La carriera di Devin Townsend nel mondo del Metal (o forse della musica in generale) è di quelle più stravaganti e variopinte e l’ultimo album PowerNerd è il nuovo entusiasmante capitolo di questa storia.
Il titolo dell’opera ricalca lo spirito goliardico e canzonatorio tipici del musicista canadese. L’idea di un supereroe nerd entra nello spirito dei tempi contemporanei, in cui bisogna cercare di sopravvivere a sfide (super) mortali, resistendo a colpi di empatia e forse di umanità a un mondo che sembra aver perso valori, pace, amicizia e tutto ciò che di buono può essere associato all’essere umano.
La simpatica e ironica immagine suggerita dal titolo quindi da una parte si ricollega all’arsenale di figure comiche proposte nel corso della discografia di Devin Townsend (l’alieno onnisciente Ziltoid sicuramente in cima alla lista). Tuttavia, si collega anche a un percorso di maturazione ulteriore da parte di un musicista che dietro la maschera dell’ironia osserva attentamente il mondo che lo circonda.

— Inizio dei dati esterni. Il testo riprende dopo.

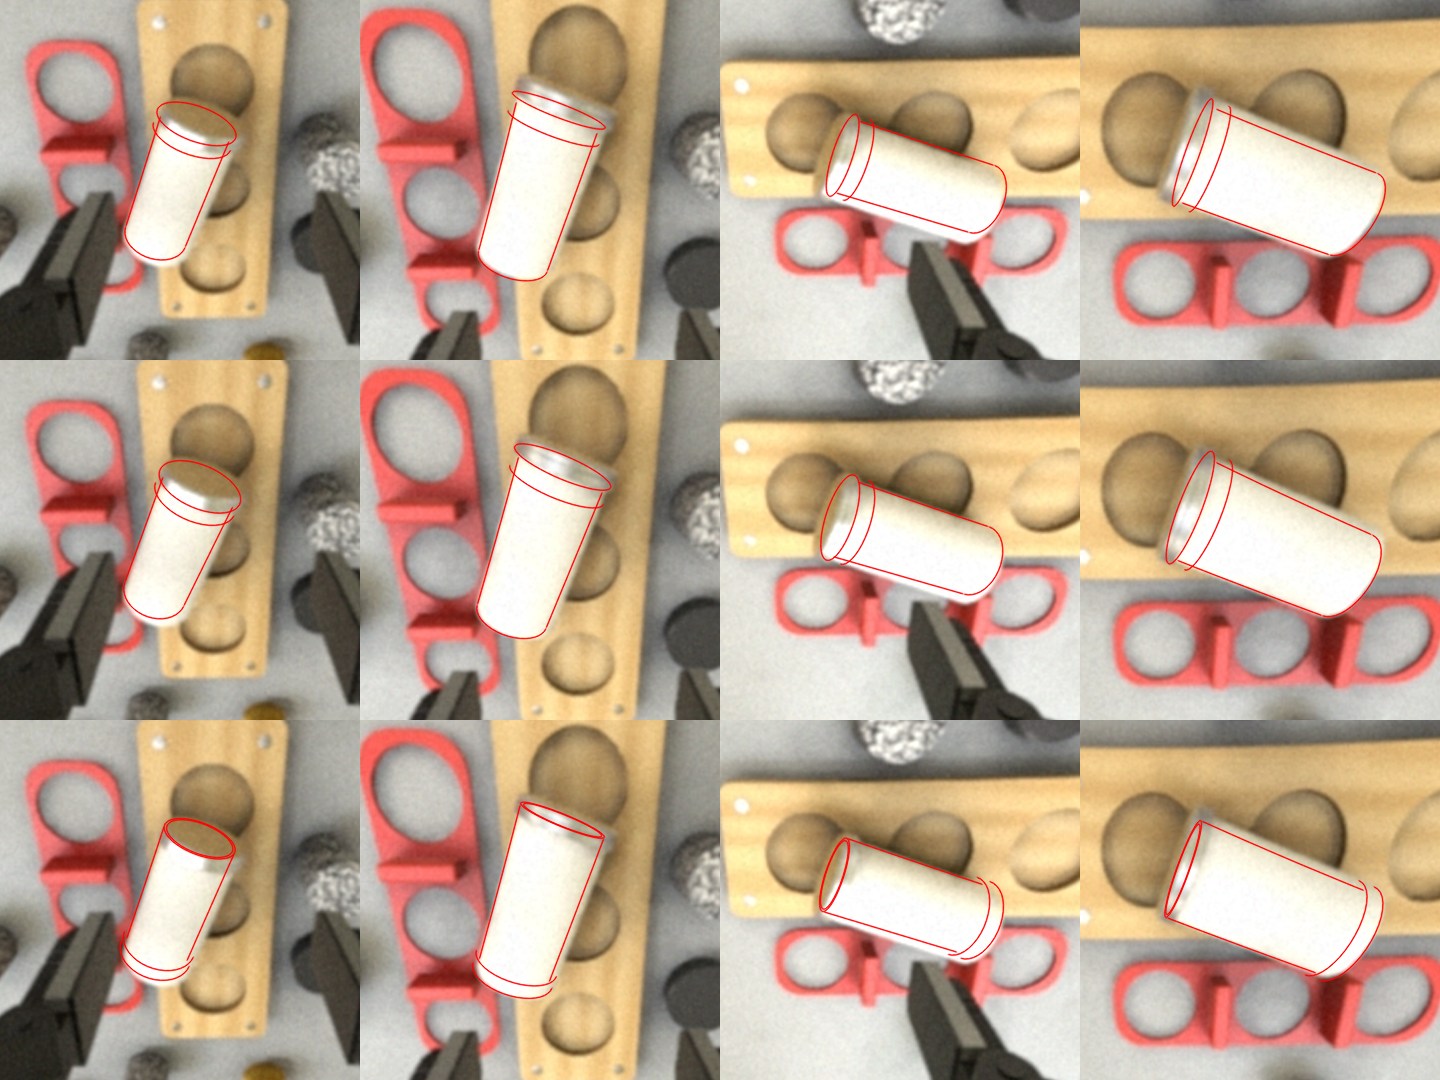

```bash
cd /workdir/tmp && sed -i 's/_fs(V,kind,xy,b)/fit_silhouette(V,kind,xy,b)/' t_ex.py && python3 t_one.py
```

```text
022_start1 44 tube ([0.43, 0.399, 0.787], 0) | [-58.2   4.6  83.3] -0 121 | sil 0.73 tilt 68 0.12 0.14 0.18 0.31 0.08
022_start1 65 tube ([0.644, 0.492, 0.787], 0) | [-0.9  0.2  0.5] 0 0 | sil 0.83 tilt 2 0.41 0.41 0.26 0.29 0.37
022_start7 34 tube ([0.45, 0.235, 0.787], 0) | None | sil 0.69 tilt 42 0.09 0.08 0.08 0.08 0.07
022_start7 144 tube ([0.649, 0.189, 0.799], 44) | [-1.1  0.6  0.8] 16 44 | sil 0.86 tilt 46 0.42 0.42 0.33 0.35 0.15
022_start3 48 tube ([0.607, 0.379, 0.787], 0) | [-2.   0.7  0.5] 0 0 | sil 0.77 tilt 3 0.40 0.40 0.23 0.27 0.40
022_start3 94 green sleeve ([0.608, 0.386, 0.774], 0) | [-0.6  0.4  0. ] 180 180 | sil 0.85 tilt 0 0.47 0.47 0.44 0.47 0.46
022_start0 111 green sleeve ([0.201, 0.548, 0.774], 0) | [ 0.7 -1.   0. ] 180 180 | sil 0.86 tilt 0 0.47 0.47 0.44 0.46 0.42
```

Eccoci quindi ad affrontare un album di rassegnata, ironica, talvolta isterica rassegnazione. PowerNerd è un album molto facile da ascoltare e da assimilare, ma quello che lascia nel cuore dell’ascoltatore ha forse un impatto emotivo superiore a qualunque altra uscita del canadese, che sia negli Strapping Young Lad o in qualunque altro progetto solista.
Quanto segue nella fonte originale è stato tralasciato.